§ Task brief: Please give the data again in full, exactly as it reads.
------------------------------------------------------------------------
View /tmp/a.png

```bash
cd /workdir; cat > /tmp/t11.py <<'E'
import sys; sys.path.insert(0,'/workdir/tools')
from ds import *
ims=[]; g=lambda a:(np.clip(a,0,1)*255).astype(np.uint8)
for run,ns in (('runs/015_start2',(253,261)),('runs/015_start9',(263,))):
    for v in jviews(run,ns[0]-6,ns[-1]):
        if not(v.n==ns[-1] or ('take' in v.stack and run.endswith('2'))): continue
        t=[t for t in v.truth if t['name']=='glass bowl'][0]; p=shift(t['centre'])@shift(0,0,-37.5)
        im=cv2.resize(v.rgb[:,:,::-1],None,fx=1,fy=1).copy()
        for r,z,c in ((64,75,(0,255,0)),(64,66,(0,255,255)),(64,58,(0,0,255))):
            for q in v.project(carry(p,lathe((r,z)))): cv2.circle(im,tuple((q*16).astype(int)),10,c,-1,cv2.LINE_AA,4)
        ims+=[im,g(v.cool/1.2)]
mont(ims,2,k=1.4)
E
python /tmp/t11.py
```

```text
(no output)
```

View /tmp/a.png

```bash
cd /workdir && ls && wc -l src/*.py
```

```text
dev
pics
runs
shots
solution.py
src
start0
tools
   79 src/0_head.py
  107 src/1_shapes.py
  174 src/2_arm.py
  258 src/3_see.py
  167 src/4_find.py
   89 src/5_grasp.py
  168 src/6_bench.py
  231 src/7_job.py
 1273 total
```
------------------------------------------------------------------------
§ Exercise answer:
View /tmp/a.png

```bash
cd /workdir; cat > /tmp/t11.py <<'E'
import sys; sys.path.insert(0,'/workdir/tools')
from ds import *
ims=[]; g=lambda a:(np.clip(a,0,1)*255).astype(np.uint8)
for run,ns in (('runs/015_start2',(253,261)),('runs/015_start9',(263,))):
    for v in jviews(run,ns[0]-6,ns[-1]):
        if not(v.n==ns[-1] or ('take' in v.stack and run.endswith('2'))): continue
        t=[t for t in v.truth if t['name']=='glass bowl'][0]; p=shift(t['centre'])@shift(0,0,-37.5)
        im=cv2.resize(v.rgb[:,:,::-1],None,fx=1,fy=1).copy()
        for r,z,c in ((64,75,(0,255,0)),(64,66,(0,255,255)),(64,58,(0,0,255))):
            for q in v.project(carry(p,lathe((r,z)))): cv2.circle(im,tuple((q*16).astype(int)),10,c,-1,cv2.LINE_AA,4)
        ims+=[im,g(v.cool/1.2)]
mont(ims,2,k=1.4)
E
python /tmp/t11.py
```

```text
(no output)
```

View /tmp/a.png

```bash
cd /workdir && ls && wc -l src/*.py
```

```text
dev
pics
runs
shots
solution.py
src
start0
tools
   79 src/0_head.py
  107 src/1_shapes.py
  174 src/2_arm.py
  258 src/3_see.py
  167 src/4_find.py
   89 src/5_grasp.py
  168 src/6_bench.py
  231 src/7_job.py
 1273 total
```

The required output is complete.